Control Oriented Nitrogen Oxide and Soot Emission Estimation for Diesel Engine

Fangfang Lin, University of Windsor

Abstract

Comparing to conventional Electric Vehicles (EVs) and Hybrid Electric Vehicles (HEV), Plug-in Hybrid Electric Vehicles (PHEVs) have gained more attraction from researchers due to their advantages of extended all-electric range, decreased emission and being less dependent on recharging infrastructure. In order to develop power control and management for diesel engine-generator set in a series PHEV system, an estimation mechanism based on the NOx and soot emission with the impact of Exhaust Gas Recirculation (EGR) is developed in this thesis. In particular, the single zone combustion thermodynamic engine sub-model, NOx estimation sub-model (based on extended Zeldovich mechanism), soot estimation sub-model (based on Hiroyasu's two-step empirical model) and EGR sub-model are incorporated together. In order to illustrate the impact of EGR on the NOx and soot emission, the EGR sweep experiment has been carried out under certain working conditions. And, the simulation results have been validated with the empirical data.

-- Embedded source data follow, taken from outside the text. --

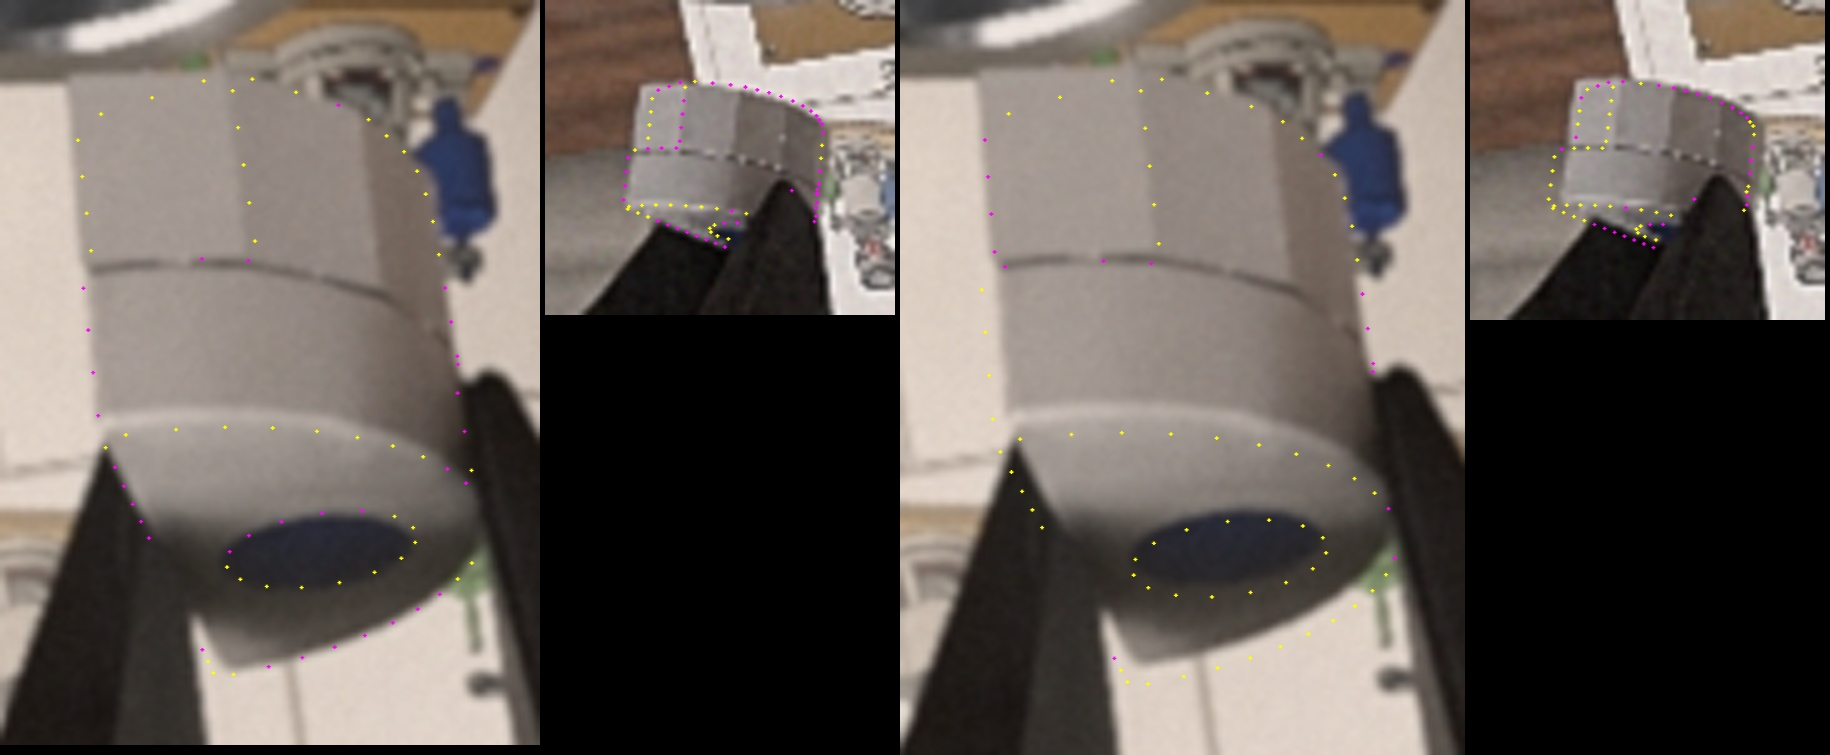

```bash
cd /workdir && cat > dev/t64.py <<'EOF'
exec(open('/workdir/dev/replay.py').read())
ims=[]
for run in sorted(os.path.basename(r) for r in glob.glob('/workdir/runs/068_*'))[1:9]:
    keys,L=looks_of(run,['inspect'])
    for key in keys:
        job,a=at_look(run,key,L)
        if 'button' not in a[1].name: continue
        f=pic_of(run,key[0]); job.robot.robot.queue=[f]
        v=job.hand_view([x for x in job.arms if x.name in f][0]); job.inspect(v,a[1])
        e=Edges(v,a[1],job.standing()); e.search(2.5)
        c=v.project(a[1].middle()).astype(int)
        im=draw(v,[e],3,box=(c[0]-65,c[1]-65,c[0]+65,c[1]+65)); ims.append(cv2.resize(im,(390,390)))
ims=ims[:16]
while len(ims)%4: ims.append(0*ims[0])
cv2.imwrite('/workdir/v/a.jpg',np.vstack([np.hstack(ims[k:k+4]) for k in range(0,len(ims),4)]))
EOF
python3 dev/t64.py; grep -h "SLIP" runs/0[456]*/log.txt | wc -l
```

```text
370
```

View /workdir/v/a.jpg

Finally, based on the validation of the emission estimation mechanism and the selected eight operating points working condition, the results EGR sweep results have been generated for the series PHEV engine-generator control design. In general, the present work targets on estimating real-time NOx and soot emission based on the inputs information, such as intake boost, fuel injection, injection timing etc, and the purpose of this thesis is to aid development of engine emission management with study about the effect of EGR on the reduction and the soot trade-off.